One more thing. (Getting a bit Twilight Zone here, but why not?) Most authors of fiction tend to support the maxim "Write about what you know". That's a philosophically capacious statement, as we know, but we could interpret from it that, on some level, there is no such thing as true "fiction".

Tobytook
 
Originally posted by TownBear
organize them by size:eek:

Yessssss! I was just waiting for someone to say this! Did not dare to post it! It is the way my shelf looks like too!

Looks nice :D
 
Re: Re: Fiction that isn't.

Originally posted by Tobytook

Sorry if I don't express myself clearly enough. I'll start using more similies. Except I won't.
Did you know?

Sometimes when we type things on a forum, things don't quite sound exactly as we meant them.

We can't all be author's;) .

Thus the point of using a :D when you sound a bit harsher than you really are feeling.

I didn't reailze you don't like the smiley's.

UH OH.... off topic.

oh well:p ]:D
lol
 
Well, somebody's yet to put forward an actual criteria, although Darren & Ell have made some very interesting points.

It's entirely possible that - as someone pointed out - defining what is (and is not) fiction can't be done to universal satisfaction.

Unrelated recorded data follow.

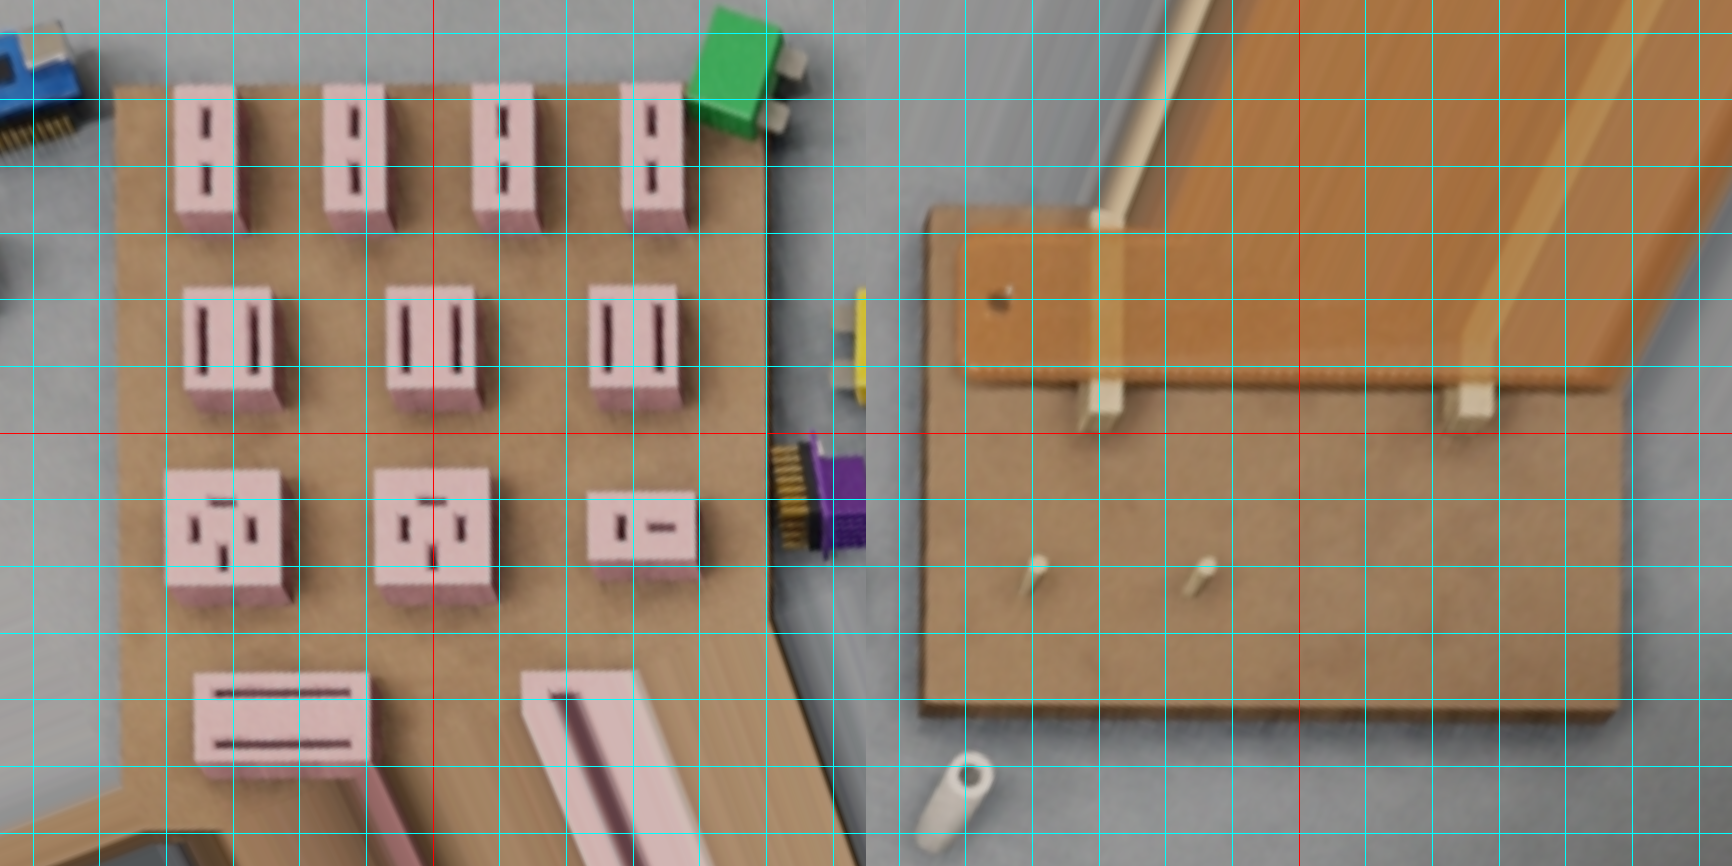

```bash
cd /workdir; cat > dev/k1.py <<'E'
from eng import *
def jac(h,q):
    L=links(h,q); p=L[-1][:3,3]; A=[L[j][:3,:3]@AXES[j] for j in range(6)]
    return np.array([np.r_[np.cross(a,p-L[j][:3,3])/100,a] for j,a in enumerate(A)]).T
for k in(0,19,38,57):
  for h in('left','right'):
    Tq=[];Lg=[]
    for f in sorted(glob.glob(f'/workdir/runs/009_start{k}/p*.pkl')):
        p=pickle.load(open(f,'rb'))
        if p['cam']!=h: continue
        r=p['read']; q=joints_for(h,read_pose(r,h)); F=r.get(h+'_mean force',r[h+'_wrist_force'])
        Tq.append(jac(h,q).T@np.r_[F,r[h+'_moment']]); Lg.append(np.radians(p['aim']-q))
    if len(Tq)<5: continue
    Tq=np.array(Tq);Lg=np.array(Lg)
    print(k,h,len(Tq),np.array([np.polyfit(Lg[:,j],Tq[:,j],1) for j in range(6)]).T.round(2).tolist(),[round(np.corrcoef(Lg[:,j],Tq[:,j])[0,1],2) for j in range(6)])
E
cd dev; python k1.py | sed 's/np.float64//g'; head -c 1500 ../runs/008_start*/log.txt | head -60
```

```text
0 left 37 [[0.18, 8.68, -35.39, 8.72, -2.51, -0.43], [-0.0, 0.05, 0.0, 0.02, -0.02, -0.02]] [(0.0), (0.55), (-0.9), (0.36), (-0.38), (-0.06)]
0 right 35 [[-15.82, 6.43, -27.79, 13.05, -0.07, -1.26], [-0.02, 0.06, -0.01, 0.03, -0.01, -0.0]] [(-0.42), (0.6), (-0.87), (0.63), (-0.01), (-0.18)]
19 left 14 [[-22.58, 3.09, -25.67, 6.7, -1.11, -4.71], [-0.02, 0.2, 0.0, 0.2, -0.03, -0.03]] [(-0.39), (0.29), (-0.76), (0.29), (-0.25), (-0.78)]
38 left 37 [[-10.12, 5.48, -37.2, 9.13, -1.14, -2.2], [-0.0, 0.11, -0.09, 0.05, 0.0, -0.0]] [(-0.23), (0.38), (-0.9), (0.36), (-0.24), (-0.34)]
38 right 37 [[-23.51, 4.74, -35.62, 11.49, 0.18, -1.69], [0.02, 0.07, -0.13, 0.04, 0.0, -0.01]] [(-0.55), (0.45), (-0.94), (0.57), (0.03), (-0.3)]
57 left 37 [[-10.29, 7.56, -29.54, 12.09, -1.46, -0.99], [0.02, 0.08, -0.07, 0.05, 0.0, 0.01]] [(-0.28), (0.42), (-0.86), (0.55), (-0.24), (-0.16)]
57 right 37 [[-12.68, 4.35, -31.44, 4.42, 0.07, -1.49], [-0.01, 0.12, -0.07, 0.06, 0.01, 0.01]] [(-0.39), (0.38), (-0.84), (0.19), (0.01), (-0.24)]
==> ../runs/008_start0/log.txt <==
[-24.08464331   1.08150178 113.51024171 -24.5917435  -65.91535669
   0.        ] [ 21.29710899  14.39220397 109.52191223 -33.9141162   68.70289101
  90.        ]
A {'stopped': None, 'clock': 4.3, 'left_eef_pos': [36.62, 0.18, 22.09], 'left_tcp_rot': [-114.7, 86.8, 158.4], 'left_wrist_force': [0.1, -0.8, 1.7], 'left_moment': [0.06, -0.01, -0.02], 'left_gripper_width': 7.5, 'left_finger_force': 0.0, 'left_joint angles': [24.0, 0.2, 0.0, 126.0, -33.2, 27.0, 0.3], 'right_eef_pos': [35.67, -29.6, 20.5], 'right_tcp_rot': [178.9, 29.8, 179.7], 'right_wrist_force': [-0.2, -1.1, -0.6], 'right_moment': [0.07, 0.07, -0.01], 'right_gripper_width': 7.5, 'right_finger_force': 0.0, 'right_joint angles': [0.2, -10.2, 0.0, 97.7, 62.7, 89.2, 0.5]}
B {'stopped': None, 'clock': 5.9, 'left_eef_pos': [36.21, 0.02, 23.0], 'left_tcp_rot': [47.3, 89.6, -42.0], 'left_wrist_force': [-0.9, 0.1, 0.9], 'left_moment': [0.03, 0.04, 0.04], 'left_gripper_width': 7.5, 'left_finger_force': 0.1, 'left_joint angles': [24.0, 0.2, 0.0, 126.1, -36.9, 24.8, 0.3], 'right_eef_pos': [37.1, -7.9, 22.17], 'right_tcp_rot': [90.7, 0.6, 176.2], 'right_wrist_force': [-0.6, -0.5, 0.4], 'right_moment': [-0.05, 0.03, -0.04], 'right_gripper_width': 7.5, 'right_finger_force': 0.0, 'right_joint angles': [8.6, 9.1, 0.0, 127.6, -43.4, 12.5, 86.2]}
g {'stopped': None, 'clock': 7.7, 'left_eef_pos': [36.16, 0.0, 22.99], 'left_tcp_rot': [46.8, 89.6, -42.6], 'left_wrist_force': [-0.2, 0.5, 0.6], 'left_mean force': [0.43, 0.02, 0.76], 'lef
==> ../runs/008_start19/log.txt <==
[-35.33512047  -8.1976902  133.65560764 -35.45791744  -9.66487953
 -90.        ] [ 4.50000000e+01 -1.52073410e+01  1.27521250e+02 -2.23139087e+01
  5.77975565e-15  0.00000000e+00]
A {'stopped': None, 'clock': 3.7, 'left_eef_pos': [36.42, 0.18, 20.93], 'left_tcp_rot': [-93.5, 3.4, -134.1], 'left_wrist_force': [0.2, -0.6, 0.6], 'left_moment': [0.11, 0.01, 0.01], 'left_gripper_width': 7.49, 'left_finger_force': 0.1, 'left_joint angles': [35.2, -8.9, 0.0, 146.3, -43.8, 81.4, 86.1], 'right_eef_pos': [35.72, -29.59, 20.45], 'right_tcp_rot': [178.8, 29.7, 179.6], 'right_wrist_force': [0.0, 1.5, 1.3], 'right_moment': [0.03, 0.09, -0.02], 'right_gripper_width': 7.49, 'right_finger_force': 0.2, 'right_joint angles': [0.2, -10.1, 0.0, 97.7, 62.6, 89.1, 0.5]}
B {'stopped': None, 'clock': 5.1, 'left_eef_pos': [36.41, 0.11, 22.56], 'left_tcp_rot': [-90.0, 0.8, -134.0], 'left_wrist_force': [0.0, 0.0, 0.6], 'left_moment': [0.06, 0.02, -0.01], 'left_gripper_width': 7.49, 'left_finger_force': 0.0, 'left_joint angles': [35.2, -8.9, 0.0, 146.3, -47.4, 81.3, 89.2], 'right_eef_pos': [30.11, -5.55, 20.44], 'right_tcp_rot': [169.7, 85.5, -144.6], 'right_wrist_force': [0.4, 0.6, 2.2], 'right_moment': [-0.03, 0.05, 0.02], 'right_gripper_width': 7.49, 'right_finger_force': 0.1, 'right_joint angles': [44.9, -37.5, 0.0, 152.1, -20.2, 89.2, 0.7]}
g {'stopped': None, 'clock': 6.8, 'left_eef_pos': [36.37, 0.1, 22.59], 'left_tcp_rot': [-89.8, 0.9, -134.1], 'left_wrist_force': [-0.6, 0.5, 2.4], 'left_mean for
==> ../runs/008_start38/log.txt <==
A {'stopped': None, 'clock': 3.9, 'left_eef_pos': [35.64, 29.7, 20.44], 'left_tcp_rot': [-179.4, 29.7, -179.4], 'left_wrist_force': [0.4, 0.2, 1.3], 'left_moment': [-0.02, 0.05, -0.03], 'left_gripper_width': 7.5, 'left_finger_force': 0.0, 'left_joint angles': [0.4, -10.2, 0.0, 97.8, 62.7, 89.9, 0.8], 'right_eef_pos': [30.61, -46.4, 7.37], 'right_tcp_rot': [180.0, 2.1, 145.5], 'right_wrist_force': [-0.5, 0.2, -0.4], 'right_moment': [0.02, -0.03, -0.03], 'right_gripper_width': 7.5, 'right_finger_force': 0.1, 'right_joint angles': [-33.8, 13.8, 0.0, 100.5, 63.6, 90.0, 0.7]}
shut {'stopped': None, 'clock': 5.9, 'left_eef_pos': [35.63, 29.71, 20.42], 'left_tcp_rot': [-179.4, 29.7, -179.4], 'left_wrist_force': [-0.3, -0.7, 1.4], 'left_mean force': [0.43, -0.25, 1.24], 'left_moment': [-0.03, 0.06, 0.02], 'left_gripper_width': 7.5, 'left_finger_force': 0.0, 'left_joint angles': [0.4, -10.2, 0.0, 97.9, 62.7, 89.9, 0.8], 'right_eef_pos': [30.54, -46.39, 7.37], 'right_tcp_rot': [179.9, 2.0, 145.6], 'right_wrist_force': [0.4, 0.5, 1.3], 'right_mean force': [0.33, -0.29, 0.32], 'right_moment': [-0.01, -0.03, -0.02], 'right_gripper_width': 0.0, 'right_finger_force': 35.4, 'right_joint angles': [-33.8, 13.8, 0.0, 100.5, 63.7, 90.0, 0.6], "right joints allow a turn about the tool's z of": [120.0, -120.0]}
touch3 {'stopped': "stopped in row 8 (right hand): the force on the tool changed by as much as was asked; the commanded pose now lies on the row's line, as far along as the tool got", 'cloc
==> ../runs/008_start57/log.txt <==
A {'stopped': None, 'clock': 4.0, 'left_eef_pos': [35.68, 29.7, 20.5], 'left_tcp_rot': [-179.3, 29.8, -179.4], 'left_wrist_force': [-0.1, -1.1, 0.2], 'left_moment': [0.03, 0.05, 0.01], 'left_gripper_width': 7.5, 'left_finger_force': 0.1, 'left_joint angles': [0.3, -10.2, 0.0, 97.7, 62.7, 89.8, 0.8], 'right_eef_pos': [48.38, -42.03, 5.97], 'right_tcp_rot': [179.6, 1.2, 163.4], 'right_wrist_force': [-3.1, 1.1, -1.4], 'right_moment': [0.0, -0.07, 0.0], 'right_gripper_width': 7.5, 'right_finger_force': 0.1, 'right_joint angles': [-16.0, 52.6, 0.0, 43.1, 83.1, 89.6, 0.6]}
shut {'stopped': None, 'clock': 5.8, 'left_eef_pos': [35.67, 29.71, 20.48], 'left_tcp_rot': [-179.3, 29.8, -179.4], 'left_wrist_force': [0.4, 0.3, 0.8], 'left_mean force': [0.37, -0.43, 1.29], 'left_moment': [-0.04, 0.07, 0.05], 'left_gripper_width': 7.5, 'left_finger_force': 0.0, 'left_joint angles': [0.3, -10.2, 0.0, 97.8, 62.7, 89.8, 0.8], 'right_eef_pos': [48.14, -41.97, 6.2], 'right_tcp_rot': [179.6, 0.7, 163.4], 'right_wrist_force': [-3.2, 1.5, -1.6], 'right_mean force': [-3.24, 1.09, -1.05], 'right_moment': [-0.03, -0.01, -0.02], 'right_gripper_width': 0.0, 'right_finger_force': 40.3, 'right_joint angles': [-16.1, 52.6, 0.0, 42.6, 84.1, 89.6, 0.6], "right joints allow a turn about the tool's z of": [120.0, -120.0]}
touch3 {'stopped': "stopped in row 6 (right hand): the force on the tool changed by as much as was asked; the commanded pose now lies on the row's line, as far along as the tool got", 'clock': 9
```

It seems overly strict to characterise non-fiction as the documenting of pure verifiable fact. That would would render the genre of "non-fiction" very dry: limited to the minutes of meetings, or prose as exciting as "Then the ship went forward, then it hit the iceberg, then it sank."

On the other hand, calling books like The Right Stuff and On The Road non-fiction seems to be stretching any reasonable definition to breaking point.

It's a bit of a cop-out to say that books of this sort should be addressed case by case - rather like admitting intellectual defeat; in the words of Randy & Andy Pig, "This job is too hard!". But perhaps the question is really just too big, after all.

Rats and double rats.

Tobytook
 
The professionals come unstuck, too!

(Source: The Guardian Review 01/05/02)

Interestingly, when a panel of literary celebs were asked to choose their fave books, problems of a similar nature occurred.

Michael Holroyd selected Virginia Woolf's Orlando as a biography.

Simon Schama chose two novels as historical works: If Not Now, When by Primo Levi, and The Leopard by Giuseppe di Lampedusa.
Originally posted by Darren
I would class (auto)biographies in an area of their own. Most will be factual, but I would imagine that there's a bit of "embellishment" there too.
Serendipity strikes - here's a link to the above mentioned Michael Holroyd's article, Our Friends The Dead, on how biog and autobiog have changed over the years - and their closer ties with fiction.

Tobytook
 
Memory is a device for forgetting as well as for remembering. To that extent, every autobiography is a work of fiction, and every work of fiction is an autobiography.:D

how's dat:confused:

:D

lol

(credits: P.D. James, Time To Be In Earnest (knopf) )
 
Interesting. Good opening line ("Memory is a device...").

Anyway, I think the second part sort of scuppers the good opening line. Some things can be remembered despite not ever having happened. (Weird but true - think how many vivid images are locked in your memory that never really occurred outside your head.) But even if something is forgotten, it did actually happen.

I do think that a lot of autobiography (and biography, and journalism, and other kinds of "non-fiction") has fictional aspects - and posters to this thread have already discussed how that works. But I don't think that those aspects slip in conveniently when memory blanks out, and vice versa, as the (paraphrased?) quote suggests. It's not that simple. Perhaps it is more to do with memory also being a device for selective and - one step further - creative remembering. In that sense, the quote's central premise has more strength.